# What is an advantage of MDS matrices in block ciphers?

I saw the several articles about MDS matrices. They said that, one goal of MDS matrices is to protect the block ciphers against linear and differential attacks. My question is:

For example in the case of linear attack, is constructing the bias table of MDS matrices behavior impossible? Or the values of biases are such a way that linear attack is not applicable and its complexity is higher that brute force attack?

They said that, one goal of MDS matrices is to protect the block ciphers against linear and differential attacks.

That would probably depend on the cipher, but in generally, pretty accurate.

is constructing the bias table of MDS matrices behavior impossible?

Actually, it's trivial; MDS matrices are completely linear, and so they have probability 1 linear and differential trails.

So then, if MDS matrices, in themselves, offer no protections against linear and differential cryptanalysis, why are they said to help greatly?

Well, it's because they help other components within the cipher work a lot more effectively, as it forces any linear/differential characteristic to go through most of the cipher.

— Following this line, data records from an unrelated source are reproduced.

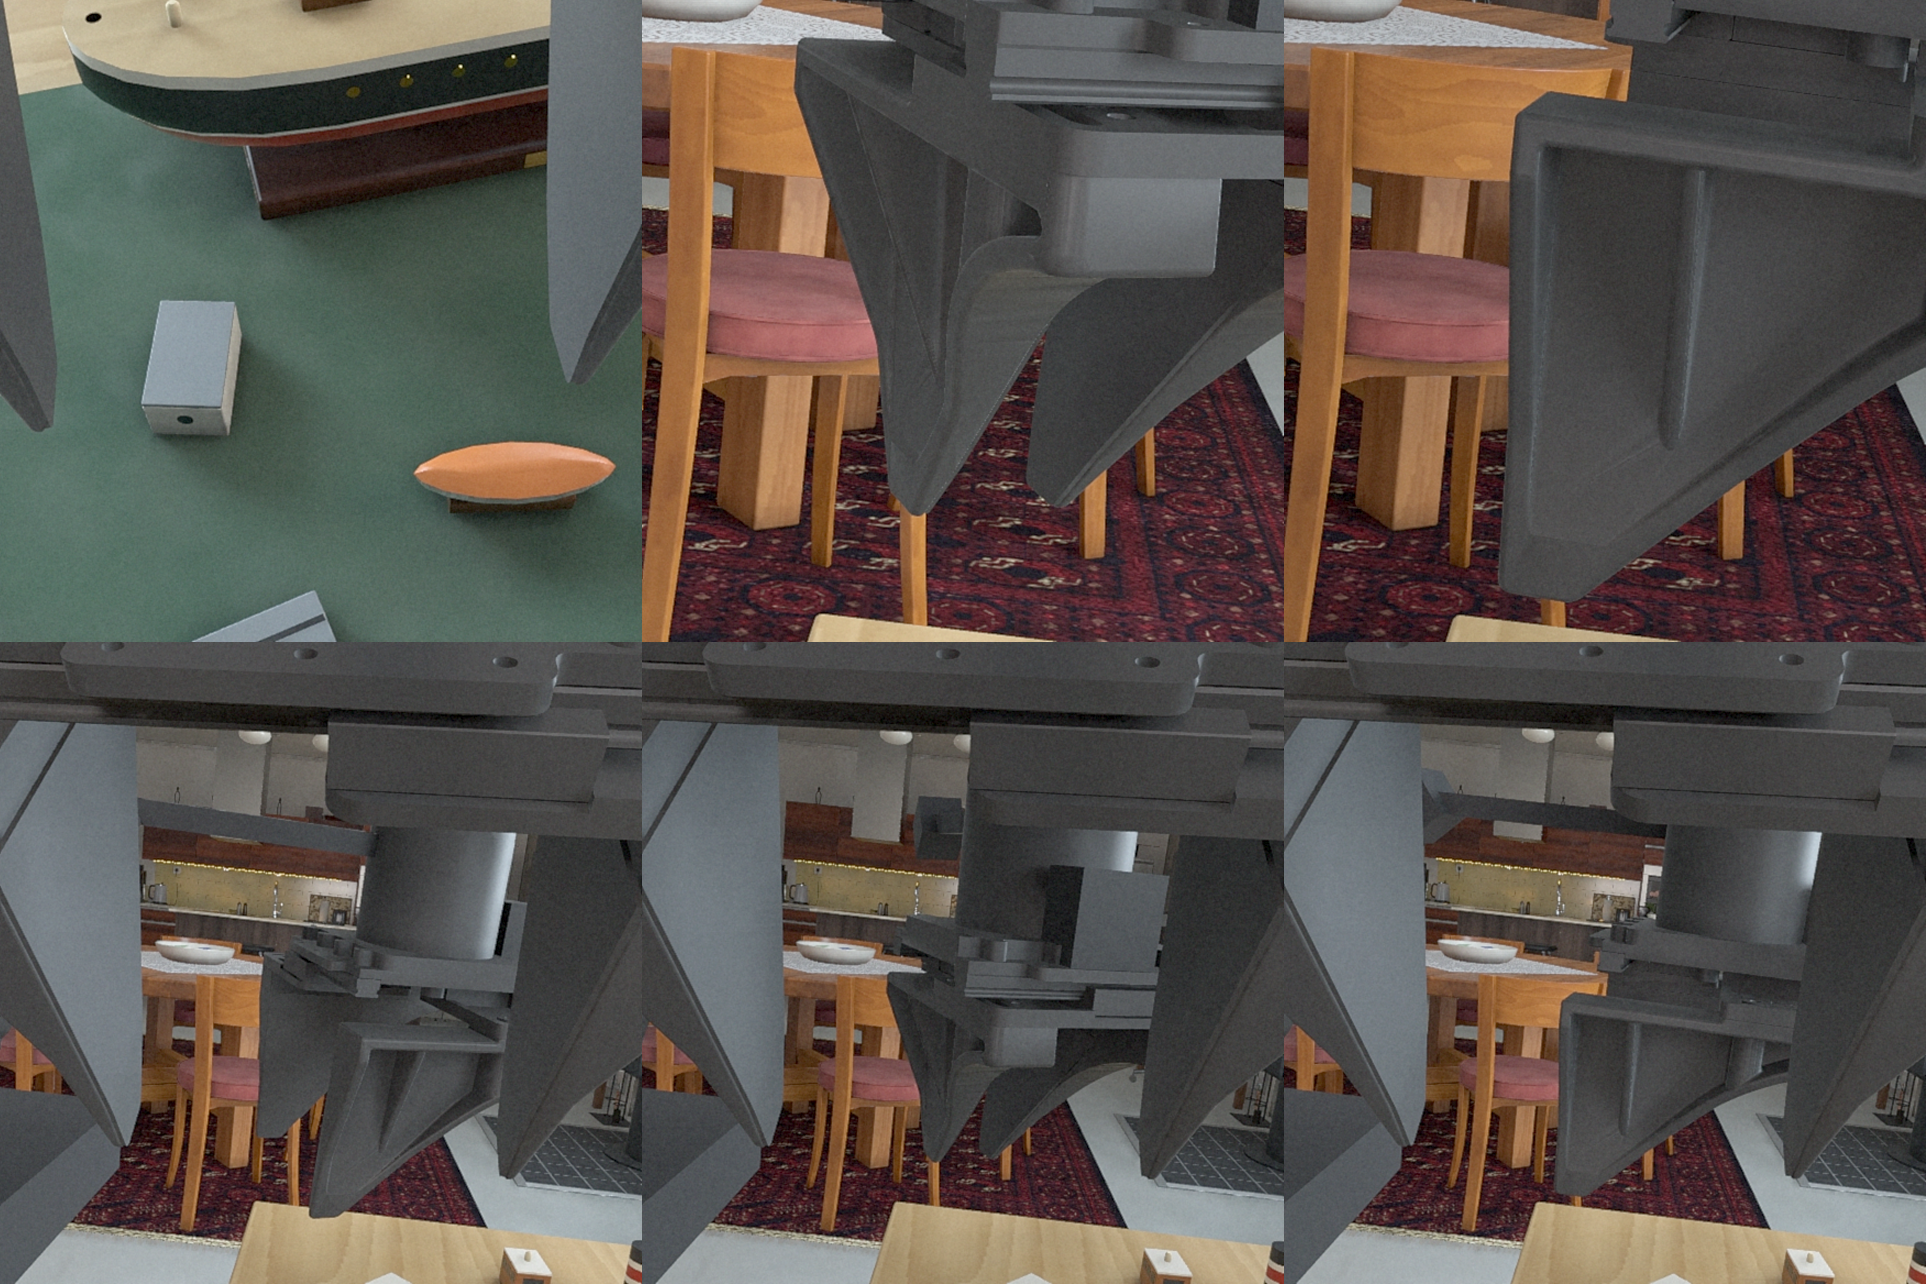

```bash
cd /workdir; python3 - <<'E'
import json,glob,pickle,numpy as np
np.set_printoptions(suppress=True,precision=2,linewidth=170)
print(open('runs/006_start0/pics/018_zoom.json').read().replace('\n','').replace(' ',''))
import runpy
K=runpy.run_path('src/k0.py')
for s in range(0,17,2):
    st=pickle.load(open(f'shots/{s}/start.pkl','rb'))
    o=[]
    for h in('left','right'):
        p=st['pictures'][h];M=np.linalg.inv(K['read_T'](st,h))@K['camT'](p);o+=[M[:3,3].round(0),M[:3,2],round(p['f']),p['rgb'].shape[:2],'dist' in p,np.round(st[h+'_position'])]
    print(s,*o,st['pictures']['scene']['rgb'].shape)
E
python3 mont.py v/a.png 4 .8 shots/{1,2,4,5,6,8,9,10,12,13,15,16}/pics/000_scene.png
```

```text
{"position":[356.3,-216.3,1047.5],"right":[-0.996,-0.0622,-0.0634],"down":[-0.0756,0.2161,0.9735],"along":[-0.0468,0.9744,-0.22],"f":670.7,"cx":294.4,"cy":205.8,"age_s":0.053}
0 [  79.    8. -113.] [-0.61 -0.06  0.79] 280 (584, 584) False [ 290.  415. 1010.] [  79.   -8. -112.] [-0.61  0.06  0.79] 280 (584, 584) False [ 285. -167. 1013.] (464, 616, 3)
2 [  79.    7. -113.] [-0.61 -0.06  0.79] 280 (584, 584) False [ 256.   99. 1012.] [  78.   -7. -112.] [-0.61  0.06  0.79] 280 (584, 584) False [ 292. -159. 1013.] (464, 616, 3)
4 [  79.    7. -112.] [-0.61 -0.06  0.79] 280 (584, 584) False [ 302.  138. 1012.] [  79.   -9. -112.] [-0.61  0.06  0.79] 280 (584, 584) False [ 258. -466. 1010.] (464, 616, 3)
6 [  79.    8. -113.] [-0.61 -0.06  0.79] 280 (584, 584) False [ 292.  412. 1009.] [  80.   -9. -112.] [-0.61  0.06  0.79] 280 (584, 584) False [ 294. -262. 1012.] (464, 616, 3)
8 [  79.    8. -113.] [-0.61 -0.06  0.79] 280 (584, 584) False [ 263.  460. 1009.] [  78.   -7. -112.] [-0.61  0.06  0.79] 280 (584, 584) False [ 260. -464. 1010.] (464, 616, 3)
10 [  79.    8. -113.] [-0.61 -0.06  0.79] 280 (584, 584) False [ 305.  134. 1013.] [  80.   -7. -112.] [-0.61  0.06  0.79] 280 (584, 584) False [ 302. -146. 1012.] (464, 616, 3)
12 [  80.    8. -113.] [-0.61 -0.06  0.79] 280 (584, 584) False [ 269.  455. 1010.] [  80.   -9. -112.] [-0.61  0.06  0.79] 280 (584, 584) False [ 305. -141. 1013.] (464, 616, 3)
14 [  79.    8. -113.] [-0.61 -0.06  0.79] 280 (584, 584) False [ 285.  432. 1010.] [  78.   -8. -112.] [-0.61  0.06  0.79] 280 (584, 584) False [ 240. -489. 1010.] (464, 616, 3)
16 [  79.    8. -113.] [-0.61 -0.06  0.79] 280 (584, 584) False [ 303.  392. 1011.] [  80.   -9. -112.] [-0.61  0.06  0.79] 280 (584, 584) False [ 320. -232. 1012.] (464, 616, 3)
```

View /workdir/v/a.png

Consider this simple design:

     |       |      |      |
sbox    sbox   sbox   sbox
|       |      |      |
------ MDS Matrix ------
|       |      |      |
sbox    sbox   sbox   sbox
|       |      |      |


Then, for any linear characteristic, that characteristic must go through at least 5 of the sboxes; that's because for any nonzero change, the MDS matrix ensures that the number of input lines changed plus the number of output lines changed is at least 5. So, if the sbox have a best linear characteristic of $\epsilon$, then the best path here is at most $\epsilon^5$.

If we scale this toy example up into something realistic (e.g. AES), then any path must go through a huge number of sboxes, and so any path is effectively dampened out.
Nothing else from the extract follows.